ケイコ 目を澄ませて(2022年製作の映画)
3.9
上映時間も短く劇伴や過剰な演出もなく台詞も少ないが、街の息吹やジムの熱気、ケイコの心の葛藤が感じられる実直な作品だった。
車や生活音などのノイズを目立たせることでケイコの障害と孤独が浮かび上がっていたように感じられた。
16mmフィルムならではの暖かい光がよかった。

他のユーザーの感想・評価

言葉ではなく、
表情だけで惹きつける
岸井ゆきのの演技が素晴らしい。
しん

しんの感想・評価

3.0
面白くはない、かな

展開はほとんどない
盛り上がりとかもない

台詞とかがない分心情がわかりにくく
いろいろ描写省いてるから
よくわからんかった

ボクシングってよりも
聴覚障害ってとこにポイント当てた
映画だった

フィルムの質感はよい

こういうの好きな人がいるのは
わかるけど、評価高いなー
め...めちゃくちゃいい....めちゃくちゃ良かった....スタッフロールまで抜かりない.....
ボクシング邦画にハズレなし

と、個人的には思ってる。
下町荒川区のロケーションが8mmフィルムぽい映像に似合ってる

岸井ゆきのが良い。耳が聞こえない主人公。例え声にできたとしても、言葉を選べないような感情を、言葉にせず表す演技がすごい

ミットを打つ破裂音も縄跳びを飛ぶ足音も岸井ゆきのは聞こえないのに、三浦友和の声は聞こえるんだよなあ
りっく

りっくの感想・評価

4.5
徹底的に抑制された演出と、艶やかさな街並みの夜景と対比される社会の片隅にある下町のジムのロケーション、そして役者の身体を信頼する三宅唱と、それに応えるキャスト陣。泥臭さと品の良さが同居し、終始画面が鼓動を打つようにリズムを奏でていく、これぞ傑作。

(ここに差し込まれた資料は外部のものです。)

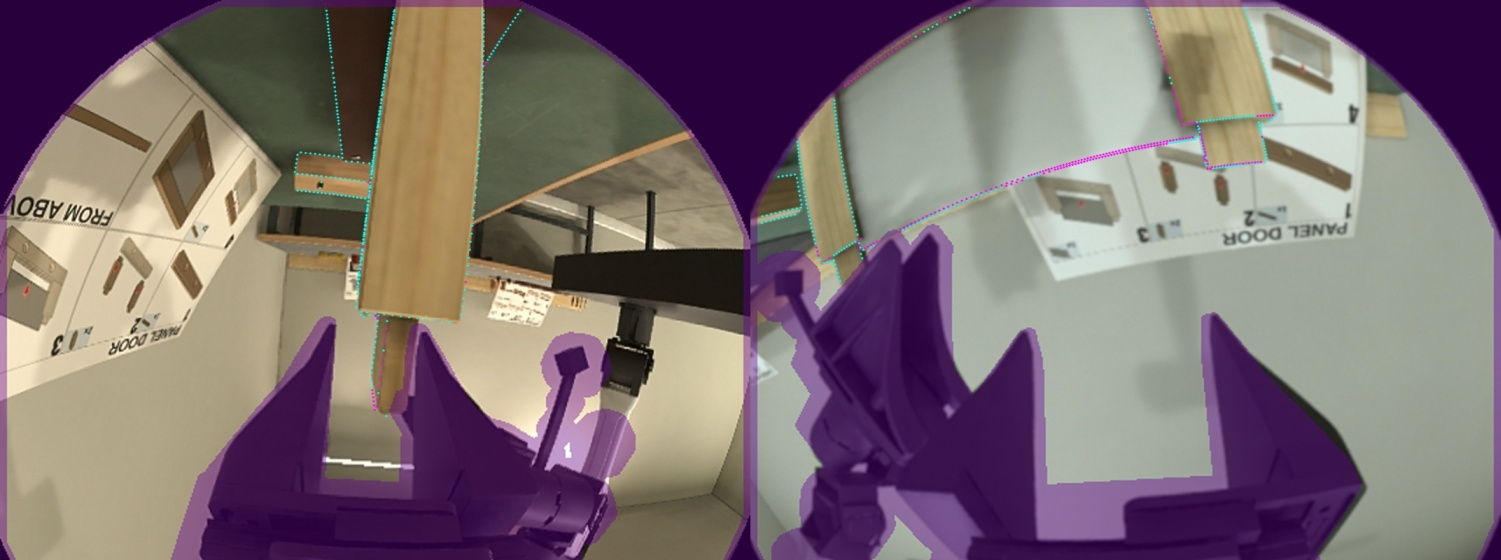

冒頭から、点滅する街灯やネオンの光という視覚的なリズムと、縄跳びやミット打ちの聴覚的なリズムが、画面のペースをがっちりと握る。そこで、一段とリズムを刻む岸井ゆきのの小気味の良い、まるで機械のように正確なスパーリング。だが、彼女だけがこの心地の良いリズムが聞こえていない。これだけで、彼女のどうにもならない孤独が浮き上がってくる。

コロナ禍でマスクをしている見ず知らずの他者の表情や口の動きを把握することができない故に生じるディスコミュニケーション。だがそれ以前に、口から発せられる言葉の意味ではなく、その奥底にある彼女の心に寄り添うことができるか。だからこそ彼女が川辺で、リング上で、そしてジムの鏡の前で、目の前の人間と動きを同調させることに圧倒的な意味が生じてくる。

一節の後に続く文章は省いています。